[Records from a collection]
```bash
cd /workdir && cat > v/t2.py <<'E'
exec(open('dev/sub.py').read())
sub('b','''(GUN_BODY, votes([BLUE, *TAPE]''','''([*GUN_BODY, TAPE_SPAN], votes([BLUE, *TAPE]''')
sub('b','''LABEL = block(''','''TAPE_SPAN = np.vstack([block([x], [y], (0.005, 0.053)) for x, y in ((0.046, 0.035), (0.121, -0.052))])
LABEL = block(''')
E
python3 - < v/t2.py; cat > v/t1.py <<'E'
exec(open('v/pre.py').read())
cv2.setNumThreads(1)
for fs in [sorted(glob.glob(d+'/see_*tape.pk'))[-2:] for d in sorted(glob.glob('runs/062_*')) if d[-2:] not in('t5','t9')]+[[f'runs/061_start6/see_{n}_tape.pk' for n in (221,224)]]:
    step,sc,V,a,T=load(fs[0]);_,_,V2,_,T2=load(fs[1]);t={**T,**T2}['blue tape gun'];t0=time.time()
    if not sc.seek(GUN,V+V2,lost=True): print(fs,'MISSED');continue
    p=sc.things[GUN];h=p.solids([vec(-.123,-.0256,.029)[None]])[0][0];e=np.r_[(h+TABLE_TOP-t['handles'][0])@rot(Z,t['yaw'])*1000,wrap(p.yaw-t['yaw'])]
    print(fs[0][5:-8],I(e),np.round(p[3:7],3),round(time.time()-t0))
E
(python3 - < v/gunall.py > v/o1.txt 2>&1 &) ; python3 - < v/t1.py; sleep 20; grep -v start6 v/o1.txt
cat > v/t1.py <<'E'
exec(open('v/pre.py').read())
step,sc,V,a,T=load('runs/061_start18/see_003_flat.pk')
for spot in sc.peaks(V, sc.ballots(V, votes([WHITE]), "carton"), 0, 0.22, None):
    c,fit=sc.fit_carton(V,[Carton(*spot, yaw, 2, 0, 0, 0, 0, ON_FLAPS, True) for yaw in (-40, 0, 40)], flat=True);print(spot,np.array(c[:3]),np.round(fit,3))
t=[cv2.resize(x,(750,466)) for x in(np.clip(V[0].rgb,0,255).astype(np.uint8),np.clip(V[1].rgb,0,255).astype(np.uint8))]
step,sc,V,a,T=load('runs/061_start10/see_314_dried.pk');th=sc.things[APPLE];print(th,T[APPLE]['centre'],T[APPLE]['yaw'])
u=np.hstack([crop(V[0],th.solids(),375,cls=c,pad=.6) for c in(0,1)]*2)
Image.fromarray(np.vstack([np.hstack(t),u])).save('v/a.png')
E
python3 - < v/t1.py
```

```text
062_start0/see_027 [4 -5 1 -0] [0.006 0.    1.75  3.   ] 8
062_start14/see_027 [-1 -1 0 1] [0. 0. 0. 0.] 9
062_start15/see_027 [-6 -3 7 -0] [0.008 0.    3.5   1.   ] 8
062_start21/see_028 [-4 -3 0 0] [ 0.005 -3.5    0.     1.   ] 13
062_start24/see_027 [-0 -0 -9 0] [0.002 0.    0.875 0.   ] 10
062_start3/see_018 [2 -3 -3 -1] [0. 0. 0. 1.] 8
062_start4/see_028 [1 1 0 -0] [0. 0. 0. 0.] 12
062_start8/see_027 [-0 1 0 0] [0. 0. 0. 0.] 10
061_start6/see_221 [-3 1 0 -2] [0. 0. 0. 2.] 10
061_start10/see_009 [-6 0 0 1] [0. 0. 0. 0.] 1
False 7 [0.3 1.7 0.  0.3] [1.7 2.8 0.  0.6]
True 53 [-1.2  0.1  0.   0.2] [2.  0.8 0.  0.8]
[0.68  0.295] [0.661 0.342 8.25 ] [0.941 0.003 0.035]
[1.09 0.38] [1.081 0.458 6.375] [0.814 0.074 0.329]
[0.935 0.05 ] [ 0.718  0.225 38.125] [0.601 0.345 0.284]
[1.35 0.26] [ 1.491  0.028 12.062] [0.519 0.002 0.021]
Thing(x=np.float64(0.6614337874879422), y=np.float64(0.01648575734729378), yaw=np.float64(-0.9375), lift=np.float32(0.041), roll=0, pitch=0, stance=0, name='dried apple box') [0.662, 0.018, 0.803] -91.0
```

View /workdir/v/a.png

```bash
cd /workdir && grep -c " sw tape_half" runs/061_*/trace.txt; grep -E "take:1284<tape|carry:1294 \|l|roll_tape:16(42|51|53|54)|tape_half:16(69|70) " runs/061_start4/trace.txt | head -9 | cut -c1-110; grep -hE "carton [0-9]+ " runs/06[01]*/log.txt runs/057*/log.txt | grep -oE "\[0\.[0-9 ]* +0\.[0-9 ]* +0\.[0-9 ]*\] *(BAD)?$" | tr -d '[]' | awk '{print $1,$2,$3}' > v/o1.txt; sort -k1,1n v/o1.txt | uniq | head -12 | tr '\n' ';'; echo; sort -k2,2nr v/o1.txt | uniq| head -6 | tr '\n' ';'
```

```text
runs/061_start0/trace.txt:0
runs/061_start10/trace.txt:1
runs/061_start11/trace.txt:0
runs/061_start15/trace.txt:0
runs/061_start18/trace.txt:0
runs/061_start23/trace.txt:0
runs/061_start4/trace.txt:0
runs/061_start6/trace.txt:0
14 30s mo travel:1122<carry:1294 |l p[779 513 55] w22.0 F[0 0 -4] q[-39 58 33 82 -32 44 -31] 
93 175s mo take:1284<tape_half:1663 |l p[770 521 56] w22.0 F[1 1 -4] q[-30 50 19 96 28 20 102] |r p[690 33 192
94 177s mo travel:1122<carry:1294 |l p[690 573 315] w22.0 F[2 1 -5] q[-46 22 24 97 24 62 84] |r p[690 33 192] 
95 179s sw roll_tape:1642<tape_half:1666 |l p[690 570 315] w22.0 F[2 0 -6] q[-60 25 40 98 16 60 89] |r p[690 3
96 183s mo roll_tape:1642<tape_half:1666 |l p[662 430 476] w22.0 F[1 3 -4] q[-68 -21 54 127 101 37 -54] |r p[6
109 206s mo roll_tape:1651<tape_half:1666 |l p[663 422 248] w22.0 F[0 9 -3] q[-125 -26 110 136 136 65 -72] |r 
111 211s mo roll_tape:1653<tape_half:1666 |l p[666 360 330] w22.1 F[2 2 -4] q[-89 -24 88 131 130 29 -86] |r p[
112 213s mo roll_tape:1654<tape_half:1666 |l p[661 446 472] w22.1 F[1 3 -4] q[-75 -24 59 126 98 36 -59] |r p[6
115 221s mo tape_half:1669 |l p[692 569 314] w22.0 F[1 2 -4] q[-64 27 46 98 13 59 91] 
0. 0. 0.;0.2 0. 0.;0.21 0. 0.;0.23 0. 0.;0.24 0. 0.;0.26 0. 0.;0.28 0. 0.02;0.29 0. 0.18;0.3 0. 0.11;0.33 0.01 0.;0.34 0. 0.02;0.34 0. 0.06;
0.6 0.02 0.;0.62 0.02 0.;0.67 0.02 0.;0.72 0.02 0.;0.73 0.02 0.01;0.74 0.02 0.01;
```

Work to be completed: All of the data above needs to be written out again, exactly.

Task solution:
```bash
cd /workdir && cat > v/t2.py <<'E'
exec(open('dev/sub.py').read())
sub('b','''(GUN_BODY, votes([BLUE, *TAPE]''','''([*GUN_BODY, TAPE_SPAN], votes([BLUE, *TAPE]''')
sub('b','''LABEL = block(''','''TAPE_SPAN = np.vstack([block([x], [y], (0.005, 0.053)) for x, y in ((0.046, 0.035), (0.121, -0.052))])
LABEL = block(''')
E
python3 - < v/t2.py; cat > v/t1.py <<'E'
exec(open('v/pre.py').read())
cv2.setNumThreads(1)
for fs in [sorted(glob.glob(d+'/see_*tape.pk'))[-2:] for d in sorted(glob.glob('runs/062_*')) if d[-2:] not in('t5','t9')]+[[f'runs/061_start6/see_{n}_tape.pk' for n in (221,224)]]:
    step,sc,V,a,T=load(fs[0]);_,_,V2,_,T2=load(fs[1]);t={**T,**T2}['blue tape gun'];t0=time.time()
    if not sc.seek(GUN,V+V2,lost=True): print(fs,'MISSED');continue
    p=sc.things[GUN];h=p.solids([vec(-.123,-.0256,.029)[None]])[0][0];e=np.r_[(h+TABLE_TOP-t['handles'][0])@rot(Z,t['yaw'])*1000,wrap(p.yaw-t['yaw'])]
    print(fs[0][5:-8],I(e),np.round(p[3:7],3),round(time.time()-t0))
E
(python3 - < v/gunall.py > v/o1.txt 2>&1 &) ; python3 - < v/t1.py; sleep 20; grep -v start6 v/o1.txt
cat > v/t1.py <<'E'
exec(open('v/pre.py').read())
step,sc,V,a,T=load('runs/061_start18/see_003_flat.pk')
for spot in sc.peaks(V, sc.ballots(V, votes([WHITE]), "carton"), 0, 0.22, None):
    c,fit=sc.fit_carton(V,[Carton(*spot, yaw, 2, 0, 0, 0, 0, ON_FLAPS, True) for yaw in (-40, 0, 40)], flat=True);print(spot,np.array(c[:3]),np.round(fit,3))
t=[cv2.resize(x,(750,466)) for x in(np.clip(V[0].rgb,0,255).astype(np.uint8),np.clip(V[1].rgb,0,255).astype(np.uint8))]
step,sc,V,a,T=load('runs/061_start10/see_314_dried.pk');th=sc.things[APPLE];print(th,T[APPLE]['centre'],T[APPLE]['yaw'])
u=np.hstack([crop(V[0],th.solids(),375,cls=c,pad=.6) for c in(0,1)]*2)
Image.fromarray(np.vstack([np.hstack(t),u])).save('v/a.png')
E
python3 - < v/t1.py
```

```text
062_start0/see_027 [4 -5 1 -0] [0.006 0.    1.75  3.   ] 8
062_start14/see_027 [-1 -1 0 1] [0. 0. 0. 0.] 9
062_start15/see_027 [-6 -3 7 -0] [0.008 0.    3.5   1.   ] 8
062_start21/see_028 [-4 -3 0 0] [ 0.005 -3.5    0.     1.   ] 13
062_start24/see_027 [-0 -0 -9 0] [0.002 0.    0.875 0.   ] 10
062_start3/see_018 [2 -3 -3 -1] [0. 0. 0. 1.] 8
062_start4/see_028 [1 1 0 -0] [0. 0. 0. 0.] 12
062_start8/see_027 [-0 1 0 0] [0. 0. 0. 0.] 10
061_start6/see_221 [-3 1 0 -2] [0. 0. 0. 2.] 10
061_start10/see_009 [-6 0 0 1] [0. 0. 0. 0.] 1
False 7 [0.3 1.7 0.  0.3] [1.7 2.8 0.  0.6]
True 53 [-1.2  0.1  0.   0.2] [2.  0.8 0.  0.8]
[0.68  0.295] [0.661 0.342 8.25 ] [0.941 0.003 0.035]
[1.09 0.38] [1.081 0.458 6.375] [0.814 0.074 0.329]
[0.935 0.05 ] [ 0.718  0.225 38.125] [0.601 0.345 0.284]
[1.35 0.26] [ 1.491  0.028 12.062] [0.519 0.002 0.021]
Thing(x=np.float64(0.6614337874879422), y=np.float64(0.01648575734729378), yaw=np.float64(-0.9375), lift=np.float32(0.041), roll=0, pitch=0, stance=0, name='dried apple box') [0.662, 0.018, 0.803] -91.0
```

View /workdir/v/a.png

```bash
cd /workdir && grep -c " sw tape_half" runs/061_*/trace.txt; grep -E "take:1284<tape|carry:1294 \|l|roll_tape:16(42|51|53|54)|tape_half:16(69|70) " runs/061_start4/trace.txt | head -9 | cut -c1-110; grep -hE "carton [0-9]+ " runs/06[01]*/log.txt runs/057*/log.txt | grep -oE "\[0\.[0-9 ]* +0\.[0-9 ]* +0\.[0-9 ]*\] *(BAD)?$" | tr -d '[]' | awk '{print $1,$2,$3}' > v/o1.txt; sort -k1,1n v/o1.txt | uniq | head -12 | tr '\n' ';'; echo; sort -k2,2nr v/o1.txt | uniq| head -6 | tr '\n' ';'
```

```text
runs/061_start0/trace.txt:0
runs/061_start10/trace.txt:1
runs/061_start11/trace.txt:0
runs/061_start15/trace.txt:0
runs/061_start18/trace.txt:0
runs/061_start23/trace.txt:0
runs/061_start4/trace.txt:0
runs/061_start6/trace.txt:0
14 30s mo travel:1122<carry:1294 |l p[779 513 55] w22.0 F[0 0 -4] q[-39 58 33 82 -32 44 -31] 
93 175s mo take:1284<tape_half:1663 |l p[770 521 56] w22.0 F[1 1 -4] q[-30 50 19 96 28 20 102] |r p[690 33 192
94 177s mo travel:1122<carry:1294 |l p[690 573 315] w22.0 F[2 1 -5] q[-46 22 24 97 24 62 84] |r p[690 33 192] 
95 179s sw roll_tape:1642<tape_half:1666 |l p[690 570 315] w22.0 F[2 0 -6] q[-60 25 40 98 16 60 89] |r p[690 3
96 183s mo roll_tape:1642<tape_half:1666 |l p[662 430 476] w22.0 F[1 3 -4] q[-68 -21 54 127 101 37 -54] |r p[6
109 206s mo roll_tape:1651<tape_half:1666 |l p[663 422 248] w22.0 F[0 9 -3] q[-125 -26 110 136 136 65 -72] |r 
111 211s mo roll_tape:1653<tape_half:1666 |l p[666 360 330] w22.1 F[2 2 -4] q[-89 -24 88 131 130 29 -86] |r p[
112 213s mo roll_tape:1654<tape_half:1666 |l p[661 446 472] w22.1 F[1 3 -4] q[-75 -24 59 126 98 36 -59] |r p[6
115 221s mo tape_half:1669 |l p[692 569 314] w22.0 F[1 2 -4] q[-64 27 46 98 13 59 91] 
0. 0. 0.;0.2 0. 0.;0.21 0. 0.;0.23 0. 0.;0.24 0. 0.;0.26 0. 0.;0.28 0. 0.02;0.29 0. 0.18;0.3 0. 0.11;0.33 0.01 0.;0.34 0. 0.02;0.34 0. 0.06;
0.6 0.02 0.;0.62 0.02 0.;0.67 0.02 0.;0.72 0.02 0.;0.73 0.02 0.01;0.74 0.02 0.01;
```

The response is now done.